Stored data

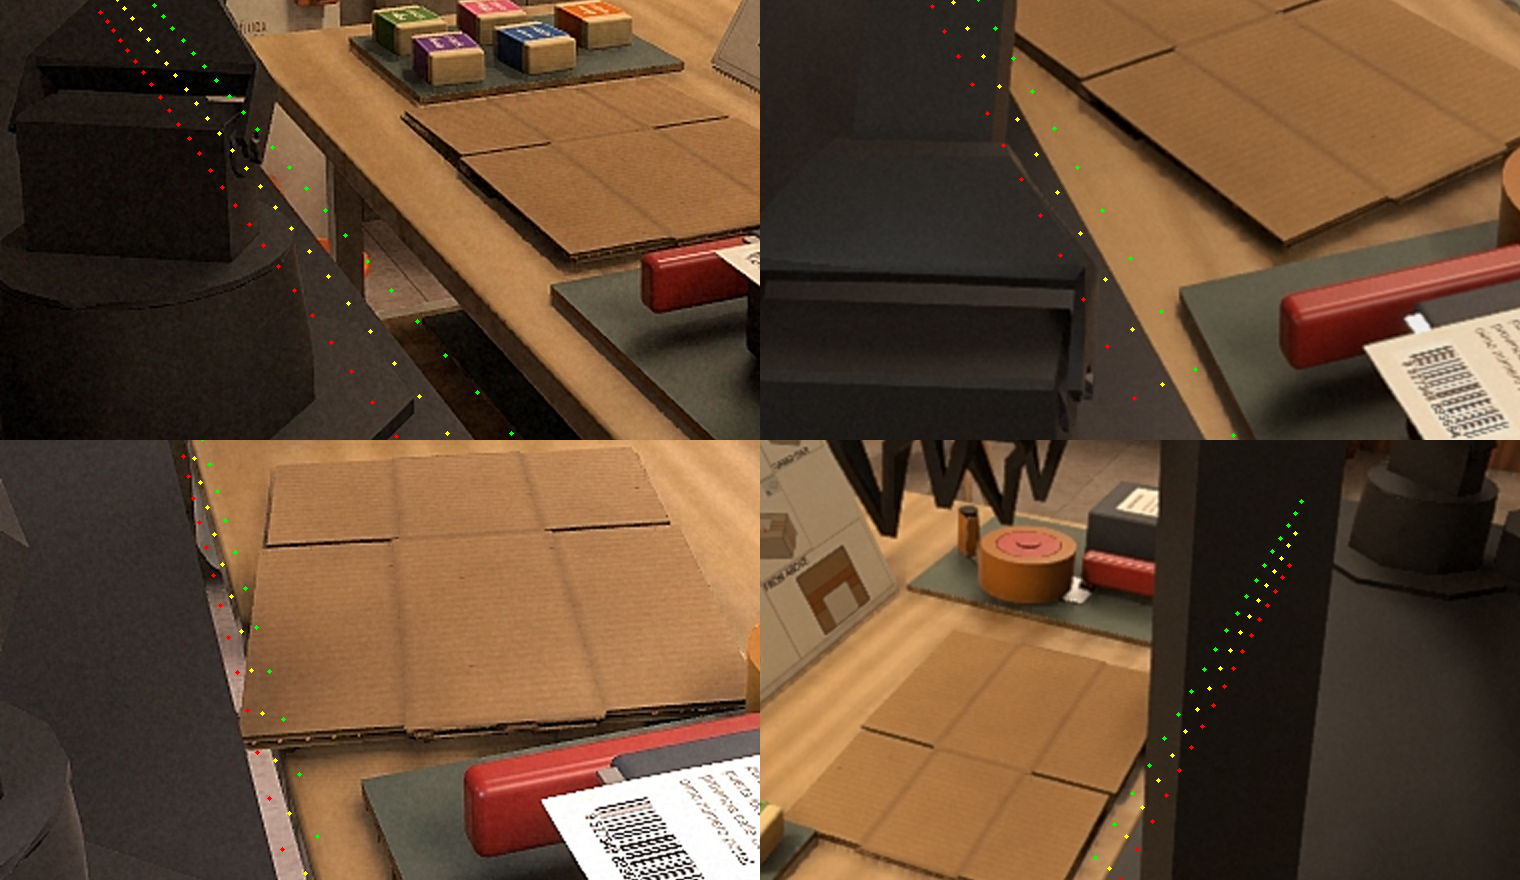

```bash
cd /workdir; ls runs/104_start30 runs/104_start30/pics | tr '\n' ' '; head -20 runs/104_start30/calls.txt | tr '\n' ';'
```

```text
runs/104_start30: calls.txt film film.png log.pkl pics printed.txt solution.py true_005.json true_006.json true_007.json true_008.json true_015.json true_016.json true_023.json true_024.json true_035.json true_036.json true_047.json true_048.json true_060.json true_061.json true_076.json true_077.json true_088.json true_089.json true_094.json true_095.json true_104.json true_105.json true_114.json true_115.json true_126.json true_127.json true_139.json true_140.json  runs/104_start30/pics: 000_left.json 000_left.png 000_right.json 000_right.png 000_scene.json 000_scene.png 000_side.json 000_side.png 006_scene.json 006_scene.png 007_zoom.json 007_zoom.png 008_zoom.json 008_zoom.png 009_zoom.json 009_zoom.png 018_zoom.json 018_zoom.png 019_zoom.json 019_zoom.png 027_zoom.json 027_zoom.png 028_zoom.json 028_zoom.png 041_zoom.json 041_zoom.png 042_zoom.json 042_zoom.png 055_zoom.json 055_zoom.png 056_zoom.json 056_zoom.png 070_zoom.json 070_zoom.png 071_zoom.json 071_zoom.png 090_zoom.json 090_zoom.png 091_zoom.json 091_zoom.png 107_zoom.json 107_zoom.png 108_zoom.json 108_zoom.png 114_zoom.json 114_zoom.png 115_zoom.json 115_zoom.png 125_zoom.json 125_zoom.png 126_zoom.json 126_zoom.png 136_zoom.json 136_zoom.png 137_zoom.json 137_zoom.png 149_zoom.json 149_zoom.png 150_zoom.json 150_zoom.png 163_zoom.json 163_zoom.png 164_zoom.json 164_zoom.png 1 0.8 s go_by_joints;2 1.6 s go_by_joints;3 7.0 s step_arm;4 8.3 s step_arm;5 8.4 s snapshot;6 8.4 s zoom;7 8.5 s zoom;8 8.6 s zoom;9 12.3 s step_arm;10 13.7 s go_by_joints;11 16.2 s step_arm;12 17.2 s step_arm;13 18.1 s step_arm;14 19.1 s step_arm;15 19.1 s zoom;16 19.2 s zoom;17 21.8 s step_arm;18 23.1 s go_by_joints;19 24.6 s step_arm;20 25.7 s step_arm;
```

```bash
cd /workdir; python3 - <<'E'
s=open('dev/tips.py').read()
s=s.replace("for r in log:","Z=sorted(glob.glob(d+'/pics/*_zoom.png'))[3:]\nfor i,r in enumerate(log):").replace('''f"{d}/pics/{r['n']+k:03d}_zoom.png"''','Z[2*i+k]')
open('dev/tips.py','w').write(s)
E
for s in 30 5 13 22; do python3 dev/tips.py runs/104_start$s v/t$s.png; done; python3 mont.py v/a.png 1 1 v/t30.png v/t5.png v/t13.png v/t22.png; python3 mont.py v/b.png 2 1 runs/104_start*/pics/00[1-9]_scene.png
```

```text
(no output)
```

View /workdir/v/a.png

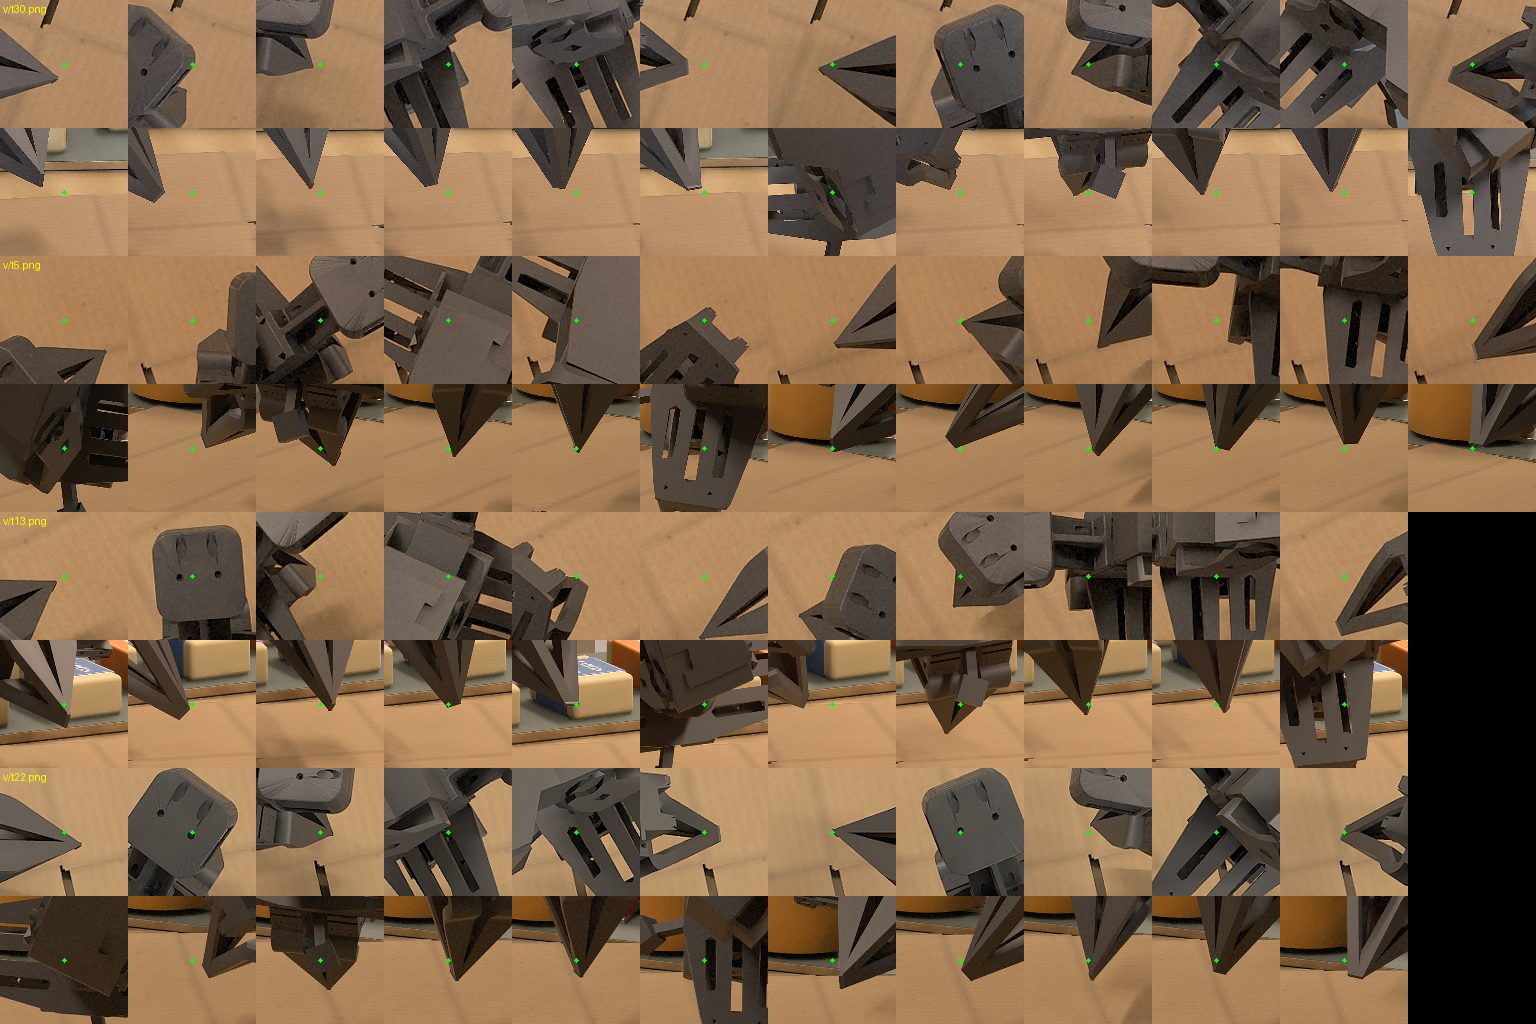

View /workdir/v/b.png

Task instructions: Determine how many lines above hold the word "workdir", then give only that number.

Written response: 4